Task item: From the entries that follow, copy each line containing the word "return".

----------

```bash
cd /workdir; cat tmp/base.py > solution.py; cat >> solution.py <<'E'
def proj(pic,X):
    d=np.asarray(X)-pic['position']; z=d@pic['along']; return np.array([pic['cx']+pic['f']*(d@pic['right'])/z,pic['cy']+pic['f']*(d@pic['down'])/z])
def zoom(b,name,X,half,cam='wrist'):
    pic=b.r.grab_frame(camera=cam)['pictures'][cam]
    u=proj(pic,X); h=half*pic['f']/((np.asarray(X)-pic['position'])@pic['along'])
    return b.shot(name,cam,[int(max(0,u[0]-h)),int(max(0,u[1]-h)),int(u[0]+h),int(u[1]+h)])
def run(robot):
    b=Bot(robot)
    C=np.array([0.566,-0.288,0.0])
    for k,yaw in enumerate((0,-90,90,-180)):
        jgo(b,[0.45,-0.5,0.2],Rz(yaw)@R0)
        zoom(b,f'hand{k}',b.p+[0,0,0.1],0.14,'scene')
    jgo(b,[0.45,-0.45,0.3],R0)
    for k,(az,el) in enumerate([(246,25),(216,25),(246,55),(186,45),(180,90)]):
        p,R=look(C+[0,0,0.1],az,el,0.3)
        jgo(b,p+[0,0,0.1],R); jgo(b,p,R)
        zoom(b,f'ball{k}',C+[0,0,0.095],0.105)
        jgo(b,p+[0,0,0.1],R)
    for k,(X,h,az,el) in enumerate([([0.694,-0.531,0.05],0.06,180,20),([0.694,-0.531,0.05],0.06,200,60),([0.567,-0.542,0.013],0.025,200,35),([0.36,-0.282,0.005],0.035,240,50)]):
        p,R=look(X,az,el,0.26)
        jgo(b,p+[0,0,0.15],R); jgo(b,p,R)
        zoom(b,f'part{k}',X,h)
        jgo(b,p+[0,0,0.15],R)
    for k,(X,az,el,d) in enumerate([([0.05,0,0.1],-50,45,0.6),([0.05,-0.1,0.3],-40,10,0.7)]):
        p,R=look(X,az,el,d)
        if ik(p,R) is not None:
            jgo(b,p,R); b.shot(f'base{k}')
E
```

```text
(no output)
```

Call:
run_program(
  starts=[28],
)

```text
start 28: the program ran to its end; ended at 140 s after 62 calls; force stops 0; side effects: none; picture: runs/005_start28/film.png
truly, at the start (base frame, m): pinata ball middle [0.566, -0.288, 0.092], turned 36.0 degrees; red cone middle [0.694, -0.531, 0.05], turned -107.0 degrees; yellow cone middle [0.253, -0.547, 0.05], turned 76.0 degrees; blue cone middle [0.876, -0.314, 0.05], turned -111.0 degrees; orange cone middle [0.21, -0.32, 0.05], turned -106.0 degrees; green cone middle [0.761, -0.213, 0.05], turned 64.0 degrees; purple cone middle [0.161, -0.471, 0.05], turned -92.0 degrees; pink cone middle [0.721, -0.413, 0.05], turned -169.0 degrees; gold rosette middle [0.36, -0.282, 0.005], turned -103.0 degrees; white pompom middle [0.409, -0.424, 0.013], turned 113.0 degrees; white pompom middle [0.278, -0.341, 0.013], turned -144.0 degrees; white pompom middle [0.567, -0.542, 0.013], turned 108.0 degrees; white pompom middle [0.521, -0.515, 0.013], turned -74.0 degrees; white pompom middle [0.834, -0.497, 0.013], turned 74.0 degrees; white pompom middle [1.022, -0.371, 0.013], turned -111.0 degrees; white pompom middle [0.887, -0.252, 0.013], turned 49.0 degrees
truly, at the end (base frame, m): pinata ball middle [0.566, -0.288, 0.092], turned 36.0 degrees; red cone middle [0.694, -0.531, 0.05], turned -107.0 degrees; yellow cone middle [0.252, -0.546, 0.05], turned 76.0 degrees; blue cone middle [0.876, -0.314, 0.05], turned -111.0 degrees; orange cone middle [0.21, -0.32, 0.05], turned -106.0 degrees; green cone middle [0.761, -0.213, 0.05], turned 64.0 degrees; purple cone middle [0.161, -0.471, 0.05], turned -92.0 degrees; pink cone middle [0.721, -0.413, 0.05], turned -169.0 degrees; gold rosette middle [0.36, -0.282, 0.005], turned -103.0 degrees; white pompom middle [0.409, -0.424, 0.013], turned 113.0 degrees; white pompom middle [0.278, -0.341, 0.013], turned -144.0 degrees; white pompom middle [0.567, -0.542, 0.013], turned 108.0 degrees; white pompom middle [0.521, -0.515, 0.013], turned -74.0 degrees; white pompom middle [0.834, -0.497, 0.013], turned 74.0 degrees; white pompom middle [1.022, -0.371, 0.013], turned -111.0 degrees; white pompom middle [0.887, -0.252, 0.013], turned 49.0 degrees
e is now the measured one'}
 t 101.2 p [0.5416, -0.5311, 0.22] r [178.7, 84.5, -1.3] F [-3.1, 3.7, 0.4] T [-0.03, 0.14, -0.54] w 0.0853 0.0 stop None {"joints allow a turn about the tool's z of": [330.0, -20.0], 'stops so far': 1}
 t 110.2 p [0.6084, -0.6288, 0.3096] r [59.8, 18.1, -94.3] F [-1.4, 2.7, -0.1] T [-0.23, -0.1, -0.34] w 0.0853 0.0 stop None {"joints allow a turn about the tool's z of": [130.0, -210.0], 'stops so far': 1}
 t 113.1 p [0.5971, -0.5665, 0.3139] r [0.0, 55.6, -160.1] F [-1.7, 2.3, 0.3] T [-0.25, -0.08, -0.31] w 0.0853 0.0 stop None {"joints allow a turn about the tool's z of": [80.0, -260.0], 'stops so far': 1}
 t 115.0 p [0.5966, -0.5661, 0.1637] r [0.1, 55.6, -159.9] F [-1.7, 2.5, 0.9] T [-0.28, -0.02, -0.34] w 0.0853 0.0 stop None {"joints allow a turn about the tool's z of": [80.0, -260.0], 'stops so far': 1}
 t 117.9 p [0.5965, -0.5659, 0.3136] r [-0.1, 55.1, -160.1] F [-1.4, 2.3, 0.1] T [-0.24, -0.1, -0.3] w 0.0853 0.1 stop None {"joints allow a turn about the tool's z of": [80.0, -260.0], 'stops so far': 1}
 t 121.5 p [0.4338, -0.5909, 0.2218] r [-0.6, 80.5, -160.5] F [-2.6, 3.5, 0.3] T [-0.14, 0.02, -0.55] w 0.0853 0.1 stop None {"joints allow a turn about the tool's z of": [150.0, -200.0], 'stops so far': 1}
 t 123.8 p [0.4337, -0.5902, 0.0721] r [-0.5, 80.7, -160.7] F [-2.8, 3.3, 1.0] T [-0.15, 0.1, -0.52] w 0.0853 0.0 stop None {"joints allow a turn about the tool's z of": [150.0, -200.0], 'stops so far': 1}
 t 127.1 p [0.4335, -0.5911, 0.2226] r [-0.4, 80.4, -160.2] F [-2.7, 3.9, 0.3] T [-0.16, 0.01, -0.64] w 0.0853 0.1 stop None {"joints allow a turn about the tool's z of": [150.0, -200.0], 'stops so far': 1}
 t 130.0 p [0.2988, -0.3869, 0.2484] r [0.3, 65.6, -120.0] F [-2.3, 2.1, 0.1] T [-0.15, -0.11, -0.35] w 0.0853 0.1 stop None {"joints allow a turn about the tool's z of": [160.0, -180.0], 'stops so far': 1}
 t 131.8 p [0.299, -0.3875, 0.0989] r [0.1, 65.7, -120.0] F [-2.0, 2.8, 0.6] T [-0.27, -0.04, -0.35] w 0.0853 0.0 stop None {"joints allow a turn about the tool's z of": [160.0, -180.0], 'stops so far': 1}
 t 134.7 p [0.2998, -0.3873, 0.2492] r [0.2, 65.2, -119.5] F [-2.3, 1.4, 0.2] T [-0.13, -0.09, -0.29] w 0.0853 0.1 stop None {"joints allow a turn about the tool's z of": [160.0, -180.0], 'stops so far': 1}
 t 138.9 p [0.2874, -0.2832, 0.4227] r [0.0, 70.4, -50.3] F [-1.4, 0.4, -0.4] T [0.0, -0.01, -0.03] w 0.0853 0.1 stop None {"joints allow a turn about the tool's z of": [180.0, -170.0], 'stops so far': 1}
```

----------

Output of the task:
    d=np.asarray(X)-pic['position']; z=d@pic['along']; return np.array([pic['cx']+pic['f']*(d@pic['right'])/z,pic['cy']+pic['f']*(d@pic['down'])/z])
    return b.shot(name,cam,[int(max(0,u[0]-h)),int(max(0,u[1]-h)),int(u[0]+h),int(u[1]+h)])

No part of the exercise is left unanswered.